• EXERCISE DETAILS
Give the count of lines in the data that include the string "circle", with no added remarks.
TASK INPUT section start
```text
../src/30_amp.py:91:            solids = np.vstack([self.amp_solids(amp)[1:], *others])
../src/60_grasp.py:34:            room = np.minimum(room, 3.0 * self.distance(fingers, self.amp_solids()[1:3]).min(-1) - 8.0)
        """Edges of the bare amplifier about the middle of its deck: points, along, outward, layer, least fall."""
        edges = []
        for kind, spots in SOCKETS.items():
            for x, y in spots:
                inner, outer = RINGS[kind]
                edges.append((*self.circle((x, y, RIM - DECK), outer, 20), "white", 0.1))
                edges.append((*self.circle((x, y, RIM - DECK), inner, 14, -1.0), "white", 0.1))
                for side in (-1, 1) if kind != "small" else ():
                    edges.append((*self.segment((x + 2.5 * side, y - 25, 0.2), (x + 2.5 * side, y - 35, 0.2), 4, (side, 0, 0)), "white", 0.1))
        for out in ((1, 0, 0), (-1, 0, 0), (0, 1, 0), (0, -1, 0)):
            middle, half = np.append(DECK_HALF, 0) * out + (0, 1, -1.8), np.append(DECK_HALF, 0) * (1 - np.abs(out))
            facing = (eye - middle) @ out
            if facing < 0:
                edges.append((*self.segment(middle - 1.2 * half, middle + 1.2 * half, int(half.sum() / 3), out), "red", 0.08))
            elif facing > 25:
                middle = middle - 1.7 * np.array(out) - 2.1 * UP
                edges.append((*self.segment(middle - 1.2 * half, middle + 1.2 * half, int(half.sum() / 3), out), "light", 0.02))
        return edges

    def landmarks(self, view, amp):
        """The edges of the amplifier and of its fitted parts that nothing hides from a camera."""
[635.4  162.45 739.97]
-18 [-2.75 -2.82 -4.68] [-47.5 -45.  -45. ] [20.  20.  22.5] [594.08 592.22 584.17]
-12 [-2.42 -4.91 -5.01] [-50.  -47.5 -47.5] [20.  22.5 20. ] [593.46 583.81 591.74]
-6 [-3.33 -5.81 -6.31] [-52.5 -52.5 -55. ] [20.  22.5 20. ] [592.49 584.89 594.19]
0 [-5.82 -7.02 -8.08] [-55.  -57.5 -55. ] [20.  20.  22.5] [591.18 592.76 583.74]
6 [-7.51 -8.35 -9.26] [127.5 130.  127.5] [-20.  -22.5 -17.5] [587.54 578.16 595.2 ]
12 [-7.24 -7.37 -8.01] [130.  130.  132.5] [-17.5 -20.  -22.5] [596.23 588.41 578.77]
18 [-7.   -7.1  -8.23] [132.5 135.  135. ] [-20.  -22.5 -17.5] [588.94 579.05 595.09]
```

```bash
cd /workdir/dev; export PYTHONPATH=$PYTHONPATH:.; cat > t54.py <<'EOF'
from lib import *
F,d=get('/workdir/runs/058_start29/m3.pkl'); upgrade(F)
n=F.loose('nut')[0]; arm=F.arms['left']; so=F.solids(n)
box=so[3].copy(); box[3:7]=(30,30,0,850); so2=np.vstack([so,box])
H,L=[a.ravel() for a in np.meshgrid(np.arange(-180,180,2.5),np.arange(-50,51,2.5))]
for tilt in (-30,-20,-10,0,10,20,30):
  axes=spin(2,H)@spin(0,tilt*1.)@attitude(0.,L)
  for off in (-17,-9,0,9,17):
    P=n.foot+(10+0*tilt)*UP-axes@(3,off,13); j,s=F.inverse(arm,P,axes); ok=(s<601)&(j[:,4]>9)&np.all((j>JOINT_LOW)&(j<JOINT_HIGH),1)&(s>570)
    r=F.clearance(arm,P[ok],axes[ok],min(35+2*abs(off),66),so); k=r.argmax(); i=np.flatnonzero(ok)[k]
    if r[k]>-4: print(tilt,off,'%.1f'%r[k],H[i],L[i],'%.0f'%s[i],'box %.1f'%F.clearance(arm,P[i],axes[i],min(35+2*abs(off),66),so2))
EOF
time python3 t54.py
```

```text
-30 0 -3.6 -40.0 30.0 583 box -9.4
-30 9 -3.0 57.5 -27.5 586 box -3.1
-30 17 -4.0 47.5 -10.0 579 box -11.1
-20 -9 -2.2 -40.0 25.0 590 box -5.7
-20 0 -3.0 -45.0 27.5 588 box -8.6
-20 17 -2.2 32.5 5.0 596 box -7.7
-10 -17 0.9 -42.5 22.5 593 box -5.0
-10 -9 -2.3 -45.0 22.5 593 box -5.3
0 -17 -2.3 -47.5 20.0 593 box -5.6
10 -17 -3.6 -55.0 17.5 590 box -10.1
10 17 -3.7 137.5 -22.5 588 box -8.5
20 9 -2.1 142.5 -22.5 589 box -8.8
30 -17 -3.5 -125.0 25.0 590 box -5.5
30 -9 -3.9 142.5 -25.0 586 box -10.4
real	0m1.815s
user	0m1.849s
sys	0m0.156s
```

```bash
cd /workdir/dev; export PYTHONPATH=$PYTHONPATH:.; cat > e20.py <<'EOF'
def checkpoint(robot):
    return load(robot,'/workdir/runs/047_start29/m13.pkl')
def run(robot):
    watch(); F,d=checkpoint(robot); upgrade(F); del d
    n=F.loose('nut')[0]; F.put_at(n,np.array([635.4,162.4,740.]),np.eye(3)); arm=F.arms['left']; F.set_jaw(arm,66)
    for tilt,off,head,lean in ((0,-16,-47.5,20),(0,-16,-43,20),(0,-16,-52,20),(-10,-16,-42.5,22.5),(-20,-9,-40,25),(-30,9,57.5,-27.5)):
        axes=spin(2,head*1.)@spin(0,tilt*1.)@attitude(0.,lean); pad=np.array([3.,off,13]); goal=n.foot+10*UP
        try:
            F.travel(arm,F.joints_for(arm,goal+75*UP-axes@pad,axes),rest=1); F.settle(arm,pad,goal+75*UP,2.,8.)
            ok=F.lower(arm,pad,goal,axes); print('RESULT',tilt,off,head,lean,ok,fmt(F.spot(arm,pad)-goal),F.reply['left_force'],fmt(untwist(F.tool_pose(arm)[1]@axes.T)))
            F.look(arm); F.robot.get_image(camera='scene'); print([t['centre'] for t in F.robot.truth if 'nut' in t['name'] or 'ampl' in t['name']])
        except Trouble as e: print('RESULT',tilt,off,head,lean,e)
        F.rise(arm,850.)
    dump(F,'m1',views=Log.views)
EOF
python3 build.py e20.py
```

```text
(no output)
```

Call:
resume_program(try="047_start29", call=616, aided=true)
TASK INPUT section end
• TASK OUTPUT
2